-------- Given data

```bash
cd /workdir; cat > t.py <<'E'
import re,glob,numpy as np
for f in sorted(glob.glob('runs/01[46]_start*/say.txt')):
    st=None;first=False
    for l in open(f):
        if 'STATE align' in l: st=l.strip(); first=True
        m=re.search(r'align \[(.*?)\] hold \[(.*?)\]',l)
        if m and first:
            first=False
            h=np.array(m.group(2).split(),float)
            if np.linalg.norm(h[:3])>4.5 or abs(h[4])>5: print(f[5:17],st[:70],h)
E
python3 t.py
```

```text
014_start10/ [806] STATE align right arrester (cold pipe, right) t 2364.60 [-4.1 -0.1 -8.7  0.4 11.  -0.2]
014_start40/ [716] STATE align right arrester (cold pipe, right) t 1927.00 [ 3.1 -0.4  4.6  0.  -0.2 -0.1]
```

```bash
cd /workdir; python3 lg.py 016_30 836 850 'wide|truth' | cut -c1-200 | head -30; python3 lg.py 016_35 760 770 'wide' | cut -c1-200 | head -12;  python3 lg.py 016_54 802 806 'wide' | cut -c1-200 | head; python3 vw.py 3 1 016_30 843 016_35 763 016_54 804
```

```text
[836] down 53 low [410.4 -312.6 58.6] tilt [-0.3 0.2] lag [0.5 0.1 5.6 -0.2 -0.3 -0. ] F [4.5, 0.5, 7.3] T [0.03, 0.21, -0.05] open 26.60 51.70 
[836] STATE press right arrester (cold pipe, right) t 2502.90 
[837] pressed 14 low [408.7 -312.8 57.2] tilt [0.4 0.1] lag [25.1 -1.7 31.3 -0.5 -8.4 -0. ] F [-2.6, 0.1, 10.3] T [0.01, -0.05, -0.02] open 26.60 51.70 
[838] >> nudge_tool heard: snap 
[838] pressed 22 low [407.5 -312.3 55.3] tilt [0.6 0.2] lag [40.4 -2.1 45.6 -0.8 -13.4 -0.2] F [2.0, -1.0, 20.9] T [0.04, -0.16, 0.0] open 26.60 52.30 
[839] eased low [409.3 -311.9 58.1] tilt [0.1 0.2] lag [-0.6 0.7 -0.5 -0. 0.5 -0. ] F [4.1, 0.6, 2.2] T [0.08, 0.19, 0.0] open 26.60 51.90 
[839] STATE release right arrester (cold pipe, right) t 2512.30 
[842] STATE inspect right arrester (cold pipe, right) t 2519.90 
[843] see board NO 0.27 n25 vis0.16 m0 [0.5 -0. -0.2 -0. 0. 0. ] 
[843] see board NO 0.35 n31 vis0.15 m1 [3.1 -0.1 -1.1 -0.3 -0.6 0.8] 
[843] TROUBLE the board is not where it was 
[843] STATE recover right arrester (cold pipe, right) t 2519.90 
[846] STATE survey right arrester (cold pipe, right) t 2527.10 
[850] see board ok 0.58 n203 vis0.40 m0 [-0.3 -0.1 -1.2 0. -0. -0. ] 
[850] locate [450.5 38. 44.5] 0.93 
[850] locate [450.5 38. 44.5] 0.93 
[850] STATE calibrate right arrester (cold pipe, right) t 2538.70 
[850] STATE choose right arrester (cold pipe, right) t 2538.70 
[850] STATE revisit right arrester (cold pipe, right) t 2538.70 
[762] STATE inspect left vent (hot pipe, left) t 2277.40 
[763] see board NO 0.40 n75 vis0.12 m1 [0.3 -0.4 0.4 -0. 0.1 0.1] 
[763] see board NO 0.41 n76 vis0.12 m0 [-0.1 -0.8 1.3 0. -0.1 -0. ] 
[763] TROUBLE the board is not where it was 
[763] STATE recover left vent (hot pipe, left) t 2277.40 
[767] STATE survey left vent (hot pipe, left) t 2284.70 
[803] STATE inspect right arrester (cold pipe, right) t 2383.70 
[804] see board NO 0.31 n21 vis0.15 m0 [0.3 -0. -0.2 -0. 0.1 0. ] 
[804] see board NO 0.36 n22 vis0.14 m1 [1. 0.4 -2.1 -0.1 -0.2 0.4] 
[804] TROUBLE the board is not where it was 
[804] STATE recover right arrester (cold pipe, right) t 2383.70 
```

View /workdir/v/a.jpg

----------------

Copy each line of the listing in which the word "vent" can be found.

[762] STATE inspect left vent (hot pipe, left) t 2277.40 
[763] STATE recover left vent (hot pipe, left) t 2277.40 
[767] STATE survey left vent (hot pipe, left) t 2284.70 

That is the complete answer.